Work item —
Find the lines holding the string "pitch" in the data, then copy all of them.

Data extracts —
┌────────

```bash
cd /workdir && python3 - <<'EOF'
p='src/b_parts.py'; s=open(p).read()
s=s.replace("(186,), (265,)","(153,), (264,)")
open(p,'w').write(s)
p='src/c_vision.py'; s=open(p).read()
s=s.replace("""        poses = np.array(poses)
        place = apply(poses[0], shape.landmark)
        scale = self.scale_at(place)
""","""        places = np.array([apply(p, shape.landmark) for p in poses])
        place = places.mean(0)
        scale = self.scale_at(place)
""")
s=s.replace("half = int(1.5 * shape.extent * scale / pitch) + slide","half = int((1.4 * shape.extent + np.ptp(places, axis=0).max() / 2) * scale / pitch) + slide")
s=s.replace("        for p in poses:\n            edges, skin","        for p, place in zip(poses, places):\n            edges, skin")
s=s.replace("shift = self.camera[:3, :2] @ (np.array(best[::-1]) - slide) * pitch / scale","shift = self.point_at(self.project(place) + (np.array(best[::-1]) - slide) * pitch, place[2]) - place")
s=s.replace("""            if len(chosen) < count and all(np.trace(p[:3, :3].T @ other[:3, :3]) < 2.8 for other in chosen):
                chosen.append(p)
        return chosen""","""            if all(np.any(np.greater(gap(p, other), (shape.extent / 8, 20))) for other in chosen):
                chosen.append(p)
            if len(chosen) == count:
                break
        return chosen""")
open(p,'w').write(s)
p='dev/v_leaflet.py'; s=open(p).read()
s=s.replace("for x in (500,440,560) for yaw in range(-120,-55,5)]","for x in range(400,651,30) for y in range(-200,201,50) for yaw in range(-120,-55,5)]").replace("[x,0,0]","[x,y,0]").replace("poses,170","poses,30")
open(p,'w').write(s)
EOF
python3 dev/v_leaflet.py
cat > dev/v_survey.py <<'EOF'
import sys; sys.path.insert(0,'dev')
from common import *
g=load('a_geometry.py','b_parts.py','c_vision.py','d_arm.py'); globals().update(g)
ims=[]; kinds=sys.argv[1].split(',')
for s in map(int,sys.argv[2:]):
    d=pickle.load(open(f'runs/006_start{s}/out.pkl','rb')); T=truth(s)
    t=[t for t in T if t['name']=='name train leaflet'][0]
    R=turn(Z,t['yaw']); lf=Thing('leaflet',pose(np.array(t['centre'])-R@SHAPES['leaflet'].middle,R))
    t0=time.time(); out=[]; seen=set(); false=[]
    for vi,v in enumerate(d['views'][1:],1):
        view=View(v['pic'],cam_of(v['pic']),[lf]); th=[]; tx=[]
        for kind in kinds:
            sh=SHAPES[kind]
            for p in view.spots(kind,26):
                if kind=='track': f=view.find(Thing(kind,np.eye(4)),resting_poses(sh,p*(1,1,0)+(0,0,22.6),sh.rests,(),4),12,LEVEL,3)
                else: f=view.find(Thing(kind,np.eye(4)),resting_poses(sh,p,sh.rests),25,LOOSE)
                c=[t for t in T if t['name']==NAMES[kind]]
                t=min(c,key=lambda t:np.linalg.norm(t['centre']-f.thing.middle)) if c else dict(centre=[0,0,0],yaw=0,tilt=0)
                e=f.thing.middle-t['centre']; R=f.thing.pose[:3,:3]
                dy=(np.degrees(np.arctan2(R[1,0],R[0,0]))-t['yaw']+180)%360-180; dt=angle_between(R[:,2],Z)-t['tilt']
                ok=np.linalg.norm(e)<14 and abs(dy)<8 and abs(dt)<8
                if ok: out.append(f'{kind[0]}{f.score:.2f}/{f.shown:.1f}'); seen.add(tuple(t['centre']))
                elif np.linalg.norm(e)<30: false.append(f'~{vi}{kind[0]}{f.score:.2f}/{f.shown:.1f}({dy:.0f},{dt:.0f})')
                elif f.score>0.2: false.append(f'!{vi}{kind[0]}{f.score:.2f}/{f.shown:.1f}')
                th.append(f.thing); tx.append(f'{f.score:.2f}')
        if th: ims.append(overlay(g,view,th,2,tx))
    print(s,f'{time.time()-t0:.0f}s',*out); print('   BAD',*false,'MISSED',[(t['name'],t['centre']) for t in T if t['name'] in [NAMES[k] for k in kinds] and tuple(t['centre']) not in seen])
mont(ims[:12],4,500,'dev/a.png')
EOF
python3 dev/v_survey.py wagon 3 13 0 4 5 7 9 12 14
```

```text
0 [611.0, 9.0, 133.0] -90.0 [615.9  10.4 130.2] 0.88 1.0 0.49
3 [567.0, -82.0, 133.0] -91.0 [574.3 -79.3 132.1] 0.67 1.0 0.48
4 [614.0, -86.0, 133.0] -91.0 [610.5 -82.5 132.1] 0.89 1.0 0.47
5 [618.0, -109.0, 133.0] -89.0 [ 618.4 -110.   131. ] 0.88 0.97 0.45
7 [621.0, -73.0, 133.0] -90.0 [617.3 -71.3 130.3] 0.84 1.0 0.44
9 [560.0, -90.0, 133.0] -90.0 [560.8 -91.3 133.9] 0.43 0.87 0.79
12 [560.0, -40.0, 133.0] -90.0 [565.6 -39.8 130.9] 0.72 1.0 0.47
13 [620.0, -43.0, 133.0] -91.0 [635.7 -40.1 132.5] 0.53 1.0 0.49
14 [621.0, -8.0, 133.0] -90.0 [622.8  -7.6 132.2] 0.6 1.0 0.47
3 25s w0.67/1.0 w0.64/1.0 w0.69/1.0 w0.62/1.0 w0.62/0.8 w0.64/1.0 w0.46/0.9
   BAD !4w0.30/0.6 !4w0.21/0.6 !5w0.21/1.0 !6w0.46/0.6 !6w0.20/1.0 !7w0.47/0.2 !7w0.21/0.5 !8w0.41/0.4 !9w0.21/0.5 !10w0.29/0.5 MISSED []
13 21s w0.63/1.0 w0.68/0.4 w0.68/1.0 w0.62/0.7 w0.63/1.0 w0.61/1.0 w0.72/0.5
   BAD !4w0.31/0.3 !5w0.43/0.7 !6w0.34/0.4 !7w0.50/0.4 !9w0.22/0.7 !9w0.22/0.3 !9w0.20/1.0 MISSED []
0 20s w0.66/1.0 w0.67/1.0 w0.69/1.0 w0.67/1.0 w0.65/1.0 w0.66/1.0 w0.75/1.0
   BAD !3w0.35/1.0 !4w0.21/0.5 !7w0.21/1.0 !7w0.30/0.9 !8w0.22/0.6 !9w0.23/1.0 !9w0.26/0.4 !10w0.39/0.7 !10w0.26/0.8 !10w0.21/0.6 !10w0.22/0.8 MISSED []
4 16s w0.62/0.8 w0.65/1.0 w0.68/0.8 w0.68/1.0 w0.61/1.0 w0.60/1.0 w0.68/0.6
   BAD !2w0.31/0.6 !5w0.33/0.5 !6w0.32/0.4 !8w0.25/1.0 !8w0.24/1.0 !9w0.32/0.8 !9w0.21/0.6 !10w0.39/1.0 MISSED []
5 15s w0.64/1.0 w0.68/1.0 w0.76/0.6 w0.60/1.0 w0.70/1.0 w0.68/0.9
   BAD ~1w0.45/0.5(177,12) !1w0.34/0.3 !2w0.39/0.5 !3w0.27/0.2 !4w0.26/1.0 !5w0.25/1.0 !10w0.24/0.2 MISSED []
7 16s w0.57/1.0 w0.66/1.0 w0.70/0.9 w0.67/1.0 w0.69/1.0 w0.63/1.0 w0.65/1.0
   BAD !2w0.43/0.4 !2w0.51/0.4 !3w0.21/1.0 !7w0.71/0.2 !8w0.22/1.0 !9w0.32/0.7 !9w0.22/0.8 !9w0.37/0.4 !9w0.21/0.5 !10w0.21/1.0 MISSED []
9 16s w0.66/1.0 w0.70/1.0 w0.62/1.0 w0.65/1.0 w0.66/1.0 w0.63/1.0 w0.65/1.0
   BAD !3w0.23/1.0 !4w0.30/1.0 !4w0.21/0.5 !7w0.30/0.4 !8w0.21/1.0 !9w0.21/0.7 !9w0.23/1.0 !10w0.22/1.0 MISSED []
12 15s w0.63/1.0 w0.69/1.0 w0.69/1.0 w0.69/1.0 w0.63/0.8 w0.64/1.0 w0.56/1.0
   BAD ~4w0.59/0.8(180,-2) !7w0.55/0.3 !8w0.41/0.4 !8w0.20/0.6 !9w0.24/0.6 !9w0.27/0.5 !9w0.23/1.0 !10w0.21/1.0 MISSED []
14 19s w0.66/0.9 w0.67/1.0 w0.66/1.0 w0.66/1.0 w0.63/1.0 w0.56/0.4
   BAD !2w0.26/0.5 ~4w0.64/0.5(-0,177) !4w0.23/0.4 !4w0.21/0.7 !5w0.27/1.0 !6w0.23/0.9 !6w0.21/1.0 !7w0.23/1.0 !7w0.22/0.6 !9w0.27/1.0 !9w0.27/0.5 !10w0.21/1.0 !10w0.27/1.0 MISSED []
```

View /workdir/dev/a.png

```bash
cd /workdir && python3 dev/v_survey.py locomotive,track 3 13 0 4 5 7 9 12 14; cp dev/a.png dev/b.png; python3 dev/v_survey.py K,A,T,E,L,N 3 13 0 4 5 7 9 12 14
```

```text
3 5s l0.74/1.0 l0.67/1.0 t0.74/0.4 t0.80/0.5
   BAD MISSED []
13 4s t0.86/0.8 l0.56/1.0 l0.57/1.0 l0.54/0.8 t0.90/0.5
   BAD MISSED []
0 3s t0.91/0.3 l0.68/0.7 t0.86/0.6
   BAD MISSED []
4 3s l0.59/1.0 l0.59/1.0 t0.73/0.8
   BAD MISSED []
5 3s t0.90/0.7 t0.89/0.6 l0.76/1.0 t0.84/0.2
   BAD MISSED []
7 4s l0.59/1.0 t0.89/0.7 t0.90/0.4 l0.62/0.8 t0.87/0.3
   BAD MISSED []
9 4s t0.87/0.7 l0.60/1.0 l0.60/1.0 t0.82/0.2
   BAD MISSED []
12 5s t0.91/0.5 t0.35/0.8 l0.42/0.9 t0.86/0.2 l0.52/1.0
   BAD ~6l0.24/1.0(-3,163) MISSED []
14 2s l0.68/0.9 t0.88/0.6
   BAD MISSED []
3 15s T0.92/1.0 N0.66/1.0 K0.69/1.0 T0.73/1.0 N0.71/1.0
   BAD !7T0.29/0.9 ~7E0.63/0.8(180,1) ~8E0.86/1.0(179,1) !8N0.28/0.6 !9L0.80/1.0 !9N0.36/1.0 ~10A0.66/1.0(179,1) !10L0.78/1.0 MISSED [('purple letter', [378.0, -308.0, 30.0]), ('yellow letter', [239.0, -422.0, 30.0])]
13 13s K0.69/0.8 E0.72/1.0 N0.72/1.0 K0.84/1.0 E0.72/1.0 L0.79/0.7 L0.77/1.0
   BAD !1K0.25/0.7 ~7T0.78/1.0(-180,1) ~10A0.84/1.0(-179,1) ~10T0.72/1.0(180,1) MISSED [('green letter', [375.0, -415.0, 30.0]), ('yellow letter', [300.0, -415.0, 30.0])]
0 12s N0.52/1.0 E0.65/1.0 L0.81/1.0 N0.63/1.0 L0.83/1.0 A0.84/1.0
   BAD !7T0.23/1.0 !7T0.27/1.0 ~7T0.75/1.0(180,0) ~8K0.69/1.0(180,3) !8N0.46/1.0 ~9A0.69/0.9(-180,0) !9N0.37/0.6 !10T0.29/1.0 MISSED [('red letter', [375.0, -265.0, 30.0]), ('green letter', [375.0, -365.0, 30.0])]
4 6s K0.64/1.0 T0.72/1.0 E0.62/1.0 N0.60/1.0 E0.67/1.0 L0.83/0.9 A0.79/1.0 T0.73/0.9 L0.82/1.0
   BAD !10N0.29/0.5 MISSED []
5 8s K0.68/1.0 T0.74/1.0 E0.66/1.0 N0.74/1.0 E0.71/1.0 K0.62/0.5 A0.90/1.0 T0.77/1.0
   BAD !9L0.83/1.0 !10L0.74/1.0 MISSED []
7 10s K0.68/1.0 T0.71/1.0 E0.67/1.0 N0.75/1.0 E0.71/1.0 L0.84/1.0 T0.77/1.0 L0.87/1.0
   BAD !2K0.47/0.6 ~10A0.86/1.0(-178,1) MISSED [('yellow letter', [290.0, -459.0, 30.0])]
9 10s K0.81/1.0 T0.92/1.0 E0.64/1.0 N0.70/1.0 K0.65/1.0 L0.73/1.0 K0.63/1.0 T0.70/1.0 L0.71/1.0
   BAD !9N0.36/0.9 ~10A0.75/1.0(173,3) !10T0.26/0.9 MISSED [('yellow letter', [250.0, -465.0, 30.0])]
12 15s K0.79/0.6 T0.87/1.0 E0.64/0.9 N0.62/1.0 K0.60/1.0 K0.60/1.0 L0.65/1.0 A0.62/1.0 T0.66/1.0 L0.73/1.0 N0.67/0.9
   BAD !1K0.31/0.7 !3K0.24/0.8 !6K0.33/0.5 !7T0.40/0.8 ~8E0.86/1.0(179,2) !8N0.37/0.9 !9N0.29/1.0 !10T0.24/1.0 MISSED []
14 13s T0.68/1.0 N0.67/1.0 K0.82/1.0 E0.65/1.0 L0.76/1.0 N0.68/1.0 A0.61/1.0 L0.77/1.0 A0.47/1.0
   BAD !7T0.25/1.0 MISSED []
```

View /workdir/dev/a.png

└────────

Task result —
s=s.replace("half = int(1.5 * shape.extent * scale / pitch) + slide","half = int((1.4 * shape.extent + np.ptp(places, axis=0).max() / 2) * scale / pitch) + slide")
s=s.replace("shift = self.camera[:3, :2] @ (np.array(best[::-1]) - slide) * pitch / scale","shift = self.point_at(self.project(place) + (np.array(best[::-1]) - slide) * pitch, place[2]) - place")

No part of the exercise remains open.